Point du mari: «On ne peut pas remettre la parole des femmes en question», selon une sage-femme
OBSTETRIQUE•Céline V., sage-femme en région parisienne depuis huit ans, réagit à la publication de notre article sur le «point du mari»…Romain Scotto
En tant que sage-femme hospitalière, Céline V. n’a pas compris le déni de certains gynécologues obstétricien interrogés par 20 Minutes dans un article sur le «point du mari». Cette pratique consiste en la pose d’un point supplémentaire pour resserrer le vagin d’une femme après une épisiotomie, dans le but d’augmenter le plaisir sexuel de son/ses futur(s) partenaire(s).
La semaine dernière, Agnès Ledig, sage-femme et écrivain, avait publié un texte dénonçant cet acte médical méconnu et sur lequel planent encore quelques zones d’ombre. Céline V., administratrice de l’un des principaux forums de discussion de la profession, la rejoint sur plusieurs points. Elle s’en explique.
Cette pratique est-elle connue des sages-femmes? «Ce n’est pas courant et quotidien. Quand l’une des sages-femmes de notre forum en a parlé récemment, il y avait des femmes qui, comme moi, en avaient entendu parler. Et d’autres qui sont tombées des nues. Les témoignages ont commencé à arriver. La parole s’est libérée. Une collègue m’a expliqué qu’elle avait prévenu le conseil de l’Ordre car un médecin de son établissement fait cela systématiquement aux patientes. Mais elle est perdue parce qu’elle a l’impression que tout le monde s’en fiche. Les femmes ne racontent pas n’importe quoi. On ne peut pas remettre leur parole en question.»
Les médecins peuvent-ils ne pas savoir? «Je comprends que des médecins ne puissent pas être au courant. Dans l’un des endroits où je travaille, les médecins ont beaucoup de respect pour les patients. Ils ne connaissaient pas ou alors ils en avaient entendu parler comme une légende urbaine. Comme d’un truc qui se faisait dans les années 50. Par contre, quand je leur ai expliqué, ils m’ont crue. Ils ont été outrés. Cela dépend beaucoup des lieux où les gens travaillent. Moi en huit ans, je n’ai jamais entendu un médecin proposer cela à une patiente.»
Le consentement des patientes est-il vérifié? «J’ai travaillé dans une dizaine de structures en huit ans. La notion de consentement sur l’épisiotomie est quasiment nulle. C’est une interrogation qu’on doit avoir en tant que professionnels. On a toujours deux minutes pour expliquer quelles seront les conséquences de ce geste médical (l’épisiotomie). Maintenant, les femmes peuvent choisir. Même si c’est en plein accouchement. Si elles refusent, elles en assumeront peut-être les conséquences. Pour autant, je n’ai jamais entendu un gynécologue ou une sage-femme demander: "Est-ce que vous êtes d’accord?"»

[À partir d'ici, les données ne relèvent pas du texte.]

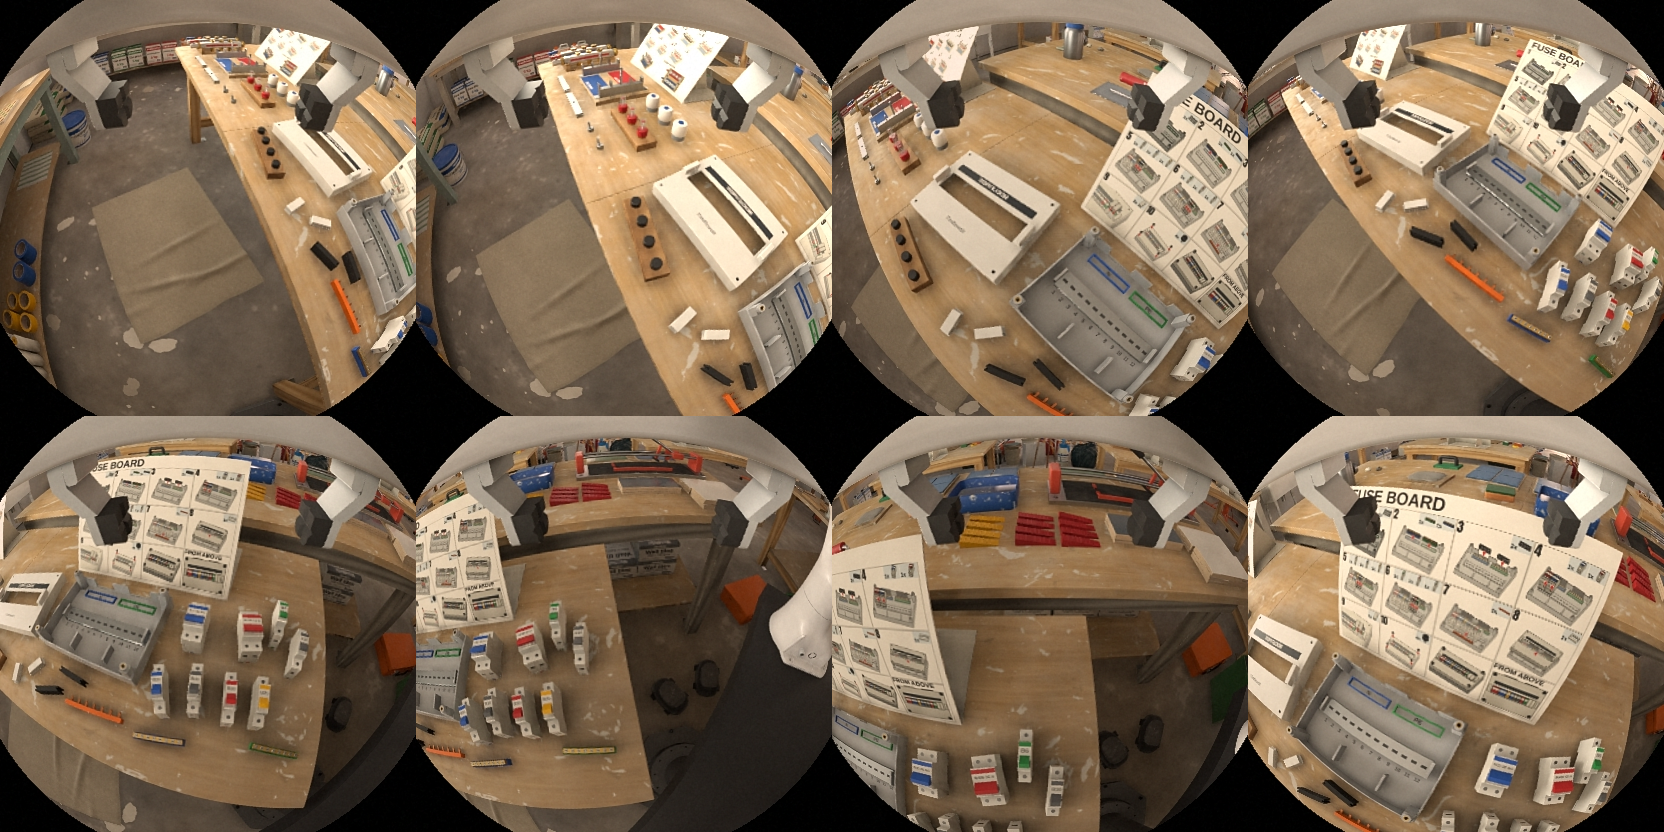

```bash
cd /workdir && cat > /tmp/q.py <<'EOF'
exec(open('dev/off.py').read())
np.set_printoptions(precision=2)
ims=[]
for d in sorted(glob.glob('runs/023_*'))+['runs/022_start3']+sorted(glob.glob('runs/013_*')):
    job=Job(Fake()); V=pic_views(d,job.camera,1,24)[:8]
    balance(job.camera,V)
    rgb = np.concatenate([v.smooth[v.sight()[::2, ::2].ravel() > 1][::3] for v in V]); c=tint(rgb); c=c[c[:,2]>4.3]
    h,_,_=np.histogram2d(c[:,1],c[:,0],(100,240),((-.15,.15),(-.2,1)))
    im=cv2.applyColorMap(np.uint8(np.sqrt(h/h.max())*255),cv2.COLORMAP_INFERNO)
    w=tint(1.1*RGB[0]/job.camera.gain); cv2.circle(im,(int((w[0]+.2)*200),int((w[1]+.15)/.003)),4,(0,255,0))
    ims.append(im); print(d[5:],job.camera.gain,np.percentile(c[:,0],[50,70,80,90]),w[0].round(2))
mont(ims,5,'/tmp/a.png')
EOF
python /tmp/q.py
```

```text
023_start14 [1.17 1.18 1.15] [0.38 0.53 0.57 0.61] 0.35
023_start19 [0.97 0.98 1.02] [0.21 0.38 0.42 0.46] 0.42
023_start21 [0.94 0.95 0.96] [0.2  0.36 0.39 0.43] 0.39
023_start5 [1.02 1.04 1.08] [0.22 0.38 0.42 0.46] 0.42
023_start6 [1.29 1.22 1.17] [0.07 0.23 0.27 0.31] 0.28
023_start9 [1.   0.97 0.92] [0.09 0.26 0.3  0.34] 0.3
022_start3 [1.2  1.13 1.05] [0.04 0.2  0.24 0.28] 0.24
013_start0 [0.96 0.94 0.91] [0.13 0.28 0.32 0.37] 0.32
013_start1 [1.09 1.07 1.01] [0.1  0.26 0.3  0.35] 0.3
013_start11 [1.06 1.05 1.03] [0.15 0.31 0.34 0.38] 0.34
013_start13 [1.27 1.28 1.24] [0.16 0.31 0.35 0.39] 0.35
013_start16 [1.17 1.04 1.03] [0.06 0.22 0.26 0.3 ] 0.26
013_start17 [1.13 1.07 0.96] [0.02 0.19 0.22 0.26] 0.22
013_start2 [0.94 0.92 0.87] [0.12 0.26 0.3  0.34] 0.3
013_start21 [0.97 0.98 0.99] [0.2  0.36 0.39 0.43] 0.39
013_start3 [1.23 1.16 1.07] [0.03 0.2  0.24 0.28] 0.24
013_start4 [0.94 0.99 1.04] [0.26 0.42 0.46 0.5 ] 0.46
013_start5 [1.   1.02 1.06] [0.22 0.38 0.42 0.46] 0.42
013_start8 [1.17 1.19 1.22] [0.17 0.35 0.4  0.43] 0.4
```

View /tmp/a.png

Envisagent-elles une action? «Alerter le public, c’est déjà bien. Il faut faire attention de ne pas faire peur. L’hôpital, ce n’est pas l’enfer. C’est important que les couples, les maris soient au courant. Si on leur propose, il faut qu’ils sachent que ça peut avoir des conséquences délétères pour la femme et donc pour leur couple. Il va falloir qu’on en reparle avec les gynécologues pour qu’ils ne démentent pas ce que nous dénonçons. On doit jouer ensemble. On va voir avec des collèges de gynécologues et de sages-femmes. Et pourquoi pas le Conseil de l’Ordre des sages-femmes et des médecins. On doit recueillir un maximum de témoignages pour produire un document à visée scientifique. Les internes en gynéco et les étudiants sages-femme doivent apprendre ça au cours de leur formation.»
Qu’en est-il de la relation sages-femmes-médecins? «Avec le mouvement de grève des sages-femmes, énormément de tensions ont été exacerbées. Des articles ont été extrêmement injurieux. Il y a eu des dépôts de plainte. Le corporatisme est très prégnant. On en a un peu gros sur la patate. Dès qu’on dit quelque chose, c’est perçu comme étant contre les médecins. Les gynécologues ne sont pas les seuls spécialistes du périnée de la femme. Nous suturons aussi des périnées. Ce qui choque les gynécologues, c’est quand même la pratique en soi. Ce n’est pas le fait qu’on la dénonce. Mais sur ce type de pratiques comme sur d’autres, il y a un corporatisme qui fait que les médecins ont du mal à entendre un message qui ne vient pas d’eux-mêmes.»